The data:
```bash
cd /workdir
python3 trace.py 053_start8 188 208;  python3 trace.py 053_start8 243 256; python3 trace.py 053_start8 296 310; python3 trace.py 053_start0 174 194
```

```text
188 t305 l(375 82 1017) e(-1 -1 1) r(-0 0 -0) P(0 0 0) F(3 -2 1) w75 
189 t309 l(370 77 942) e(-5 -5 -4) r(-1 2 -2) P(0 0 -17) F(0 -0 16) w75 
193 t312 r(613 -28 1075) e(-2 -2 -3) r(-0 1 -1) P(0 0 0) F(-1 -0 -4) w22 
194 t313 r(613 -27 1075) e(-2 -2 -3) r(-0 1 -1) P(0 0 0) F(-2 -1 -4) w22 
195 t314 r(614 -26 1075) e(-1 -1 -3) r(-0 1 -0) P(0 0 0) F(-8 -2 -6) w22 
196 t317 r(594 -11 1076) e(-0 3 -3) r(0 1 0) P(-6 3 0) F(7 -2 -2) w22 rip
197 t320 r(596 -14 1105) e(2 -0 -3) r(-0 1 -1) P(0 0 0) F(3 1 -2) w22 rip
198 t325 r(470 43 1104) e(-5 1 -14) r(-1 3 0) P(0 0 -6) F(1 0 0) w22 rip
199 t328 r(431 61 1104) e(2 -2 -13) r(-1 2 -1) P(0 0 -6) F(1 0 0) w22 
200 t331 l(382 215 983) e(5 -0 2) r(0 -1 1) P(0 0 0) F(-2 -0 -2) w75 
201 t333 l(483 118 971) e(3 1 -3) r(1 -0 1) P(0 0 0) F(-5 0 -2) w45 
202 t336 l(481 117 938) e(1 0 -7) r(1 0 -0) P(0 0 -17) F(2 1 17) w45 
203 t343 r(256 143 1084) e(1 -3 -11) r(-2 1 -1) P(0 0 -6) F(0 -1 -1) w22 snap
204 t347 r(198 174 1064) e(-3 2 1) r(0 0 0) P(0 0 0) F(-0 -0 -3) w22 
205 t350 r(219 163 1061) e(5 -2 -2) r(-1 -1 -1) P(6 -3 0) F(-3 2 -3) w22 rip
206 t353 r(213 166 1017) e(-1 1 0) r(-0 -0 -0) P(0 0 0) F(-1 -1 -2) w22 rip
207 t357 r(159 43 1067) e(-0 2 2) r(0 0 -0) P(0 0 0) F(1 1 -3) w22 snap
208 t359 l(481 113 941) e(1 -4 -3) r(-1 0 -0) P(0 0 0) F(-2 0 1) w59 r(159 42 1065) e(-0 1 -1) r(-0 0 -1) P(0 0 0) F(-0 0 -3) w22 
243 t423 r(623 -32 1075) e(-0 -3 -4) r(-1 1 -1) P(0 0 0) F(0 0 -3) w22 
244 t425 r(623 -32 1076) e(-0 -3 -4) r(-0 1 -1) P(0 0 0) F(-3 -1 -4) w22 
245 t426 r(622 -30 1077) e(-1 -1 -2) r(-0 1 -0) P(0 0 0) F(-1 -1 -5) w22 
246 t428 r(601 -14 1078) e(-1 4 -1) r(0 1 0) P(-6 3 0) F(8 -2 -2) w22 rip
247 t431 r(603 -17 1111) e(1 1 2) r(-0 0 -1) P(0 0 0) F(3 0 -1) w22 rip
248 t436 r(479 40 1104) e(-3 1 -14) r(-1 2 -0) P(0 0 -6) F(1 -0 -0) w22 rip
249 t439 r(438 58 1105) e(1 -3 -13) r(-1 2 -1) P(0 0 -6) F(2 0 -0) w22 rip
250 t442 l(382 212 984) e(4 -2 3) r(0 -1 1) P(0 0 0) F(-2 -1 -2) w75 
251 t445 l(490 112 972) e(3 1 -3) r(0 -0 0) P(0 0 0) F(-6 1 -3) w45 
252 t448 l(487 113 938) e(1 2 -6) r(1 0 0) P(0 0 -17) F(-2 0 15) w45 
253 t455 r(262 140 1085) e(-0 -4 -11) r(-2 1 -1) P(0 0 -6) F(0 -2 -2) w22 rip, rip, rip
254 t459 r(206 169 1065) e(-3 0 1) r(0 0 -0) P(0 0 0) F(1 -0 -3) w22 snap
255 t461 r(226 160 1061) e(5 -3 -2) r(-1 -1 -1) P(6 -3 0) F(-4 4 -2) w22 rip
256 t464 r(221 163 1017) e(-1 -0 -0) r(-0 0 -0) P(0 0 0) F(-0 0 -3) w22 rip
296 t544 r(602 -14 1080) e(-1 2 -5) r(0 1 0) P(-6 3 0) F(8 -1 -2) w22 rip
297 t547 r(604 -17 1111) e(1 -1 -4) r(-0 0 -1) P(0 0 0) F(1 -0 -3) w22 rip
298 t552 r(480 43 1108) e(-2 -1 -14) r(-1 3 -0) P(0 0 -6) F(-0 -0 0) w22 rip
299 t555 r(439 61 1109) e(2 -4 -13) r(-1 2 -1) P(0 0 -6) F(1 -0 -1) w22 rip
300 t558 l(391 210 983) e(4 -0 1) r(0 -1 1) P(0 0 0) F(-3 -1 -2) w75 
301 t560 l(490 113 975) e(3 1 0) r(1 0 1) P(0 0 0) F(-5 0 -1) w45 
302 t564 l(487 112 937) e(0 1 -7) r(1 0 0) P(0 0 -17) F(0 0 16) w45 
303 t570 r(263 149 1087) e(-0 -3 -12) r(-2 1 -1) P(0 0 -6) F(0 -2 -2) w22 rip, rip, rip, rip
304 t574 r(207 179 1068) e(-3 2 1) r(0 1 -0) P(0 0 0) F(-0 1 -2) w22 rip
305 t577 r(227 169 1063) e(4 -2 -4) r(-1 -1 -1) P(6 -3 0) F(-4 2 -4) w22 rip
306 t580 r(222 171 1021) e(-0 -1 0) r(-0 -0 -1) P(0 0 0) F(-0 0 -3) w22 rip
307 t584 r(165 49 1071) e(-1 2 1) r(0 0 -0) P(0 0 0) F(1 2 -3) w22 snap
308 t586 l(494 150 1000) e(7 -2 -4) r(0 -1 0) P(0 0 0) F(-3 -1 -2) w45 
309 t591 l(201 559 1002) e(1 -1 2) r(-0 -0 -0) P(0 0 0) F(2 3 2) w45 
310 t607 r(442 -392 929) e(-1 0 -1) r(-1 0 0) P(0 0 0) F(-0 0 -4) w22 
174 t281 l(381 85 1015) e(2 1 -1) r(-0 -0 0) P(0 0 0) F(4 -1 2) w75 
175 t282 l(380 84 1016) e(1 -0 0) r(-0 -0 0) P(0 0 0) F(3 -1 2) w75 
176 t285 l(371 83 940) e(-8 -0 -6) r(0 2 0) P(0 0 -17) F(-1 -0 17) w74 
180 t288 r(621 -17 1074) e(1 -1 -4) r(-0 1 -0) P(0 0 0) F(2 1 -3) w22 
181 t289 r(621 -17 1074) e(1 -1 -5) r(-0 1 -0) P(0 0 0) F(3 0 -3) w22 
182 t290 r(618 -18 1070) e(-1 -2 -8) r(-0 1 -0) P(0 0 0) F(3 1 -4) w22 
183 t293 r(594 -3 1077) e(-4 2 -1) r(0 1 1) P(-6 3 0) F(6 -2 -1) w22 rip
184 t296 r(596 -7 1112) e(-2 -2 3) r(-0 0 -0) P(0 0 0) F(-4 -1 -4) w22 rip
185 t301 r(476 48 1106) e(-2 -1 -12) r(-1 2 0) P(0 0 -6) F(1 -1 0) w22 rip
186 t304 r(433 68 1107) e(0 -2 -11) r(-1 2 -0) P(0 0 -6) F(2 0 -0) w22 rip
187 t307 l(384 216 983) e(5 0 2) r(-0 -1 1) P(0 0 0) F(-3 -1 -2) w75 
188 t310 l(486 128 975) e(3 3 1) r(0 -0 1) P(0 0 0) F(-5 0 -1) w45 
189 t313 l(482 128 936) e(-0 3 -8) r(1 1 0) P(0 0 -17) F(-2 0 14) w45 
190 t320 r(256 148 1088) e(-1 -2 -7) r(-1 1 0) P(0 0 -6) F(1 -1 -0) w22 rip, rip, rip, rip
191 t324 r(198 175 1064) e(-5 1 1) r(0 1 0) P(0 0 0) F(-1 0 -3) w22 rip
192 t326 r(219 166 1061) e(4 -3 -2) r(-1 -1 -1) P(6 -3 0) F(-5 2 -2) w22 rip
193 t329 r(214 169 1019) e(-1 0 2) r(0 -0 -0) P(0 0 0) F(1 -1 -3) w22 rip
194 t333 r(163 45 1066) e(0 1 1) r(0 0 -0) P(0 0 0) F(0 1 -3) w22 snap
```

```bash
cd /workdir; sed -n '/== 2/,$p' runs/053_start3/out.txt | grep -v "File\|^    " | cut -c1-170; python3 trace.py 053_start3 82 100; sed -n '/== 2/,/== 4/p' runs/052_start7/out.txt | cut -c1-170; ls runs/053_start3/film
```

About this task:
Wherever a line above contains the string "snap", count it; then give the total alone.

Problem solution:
5